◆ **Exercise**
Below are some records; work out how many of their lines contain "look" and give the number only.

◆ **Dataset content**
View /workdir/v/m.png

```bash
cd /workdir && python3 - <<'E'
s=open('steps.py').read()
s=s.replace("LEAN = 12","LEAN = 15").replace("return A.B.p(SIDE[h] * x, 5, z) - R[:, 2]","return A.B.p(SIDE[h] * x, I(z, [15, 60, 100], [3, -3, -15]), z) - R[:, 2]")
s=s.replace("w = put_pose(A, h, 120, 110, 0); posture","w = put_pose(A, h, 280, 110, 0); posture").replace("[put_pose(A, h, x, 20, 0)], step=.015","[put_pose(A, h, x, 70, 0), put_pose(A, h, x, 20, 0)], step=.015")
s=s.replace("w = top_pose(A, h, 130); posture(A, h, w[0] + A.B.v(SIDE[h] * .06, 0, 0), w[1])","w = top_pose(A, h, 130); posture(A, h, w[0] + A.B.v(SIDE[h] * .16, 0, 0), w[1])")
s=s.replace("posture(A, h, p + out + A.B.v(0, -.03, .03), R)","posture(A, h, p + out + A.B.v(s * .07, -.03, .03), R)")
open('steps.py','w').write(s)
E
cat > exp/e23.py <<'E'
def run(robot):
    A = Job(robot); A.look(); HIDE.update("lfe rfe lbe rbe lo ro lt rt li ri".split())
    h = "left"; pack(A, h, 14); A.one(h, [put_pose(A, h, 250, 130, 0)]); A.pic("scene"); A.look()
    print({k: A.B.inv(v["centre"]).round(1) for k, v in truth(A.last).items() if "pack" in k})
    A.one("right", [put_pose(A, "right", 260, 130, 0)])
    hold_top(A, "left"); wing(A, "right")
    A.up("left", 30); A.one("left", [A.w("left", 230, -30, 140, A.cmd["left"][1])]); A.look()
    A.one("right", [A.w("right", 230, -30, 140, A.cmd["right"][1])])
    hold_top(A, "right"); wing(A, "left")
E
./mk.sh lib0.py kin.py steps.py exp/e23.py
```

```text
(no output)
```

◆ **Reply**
3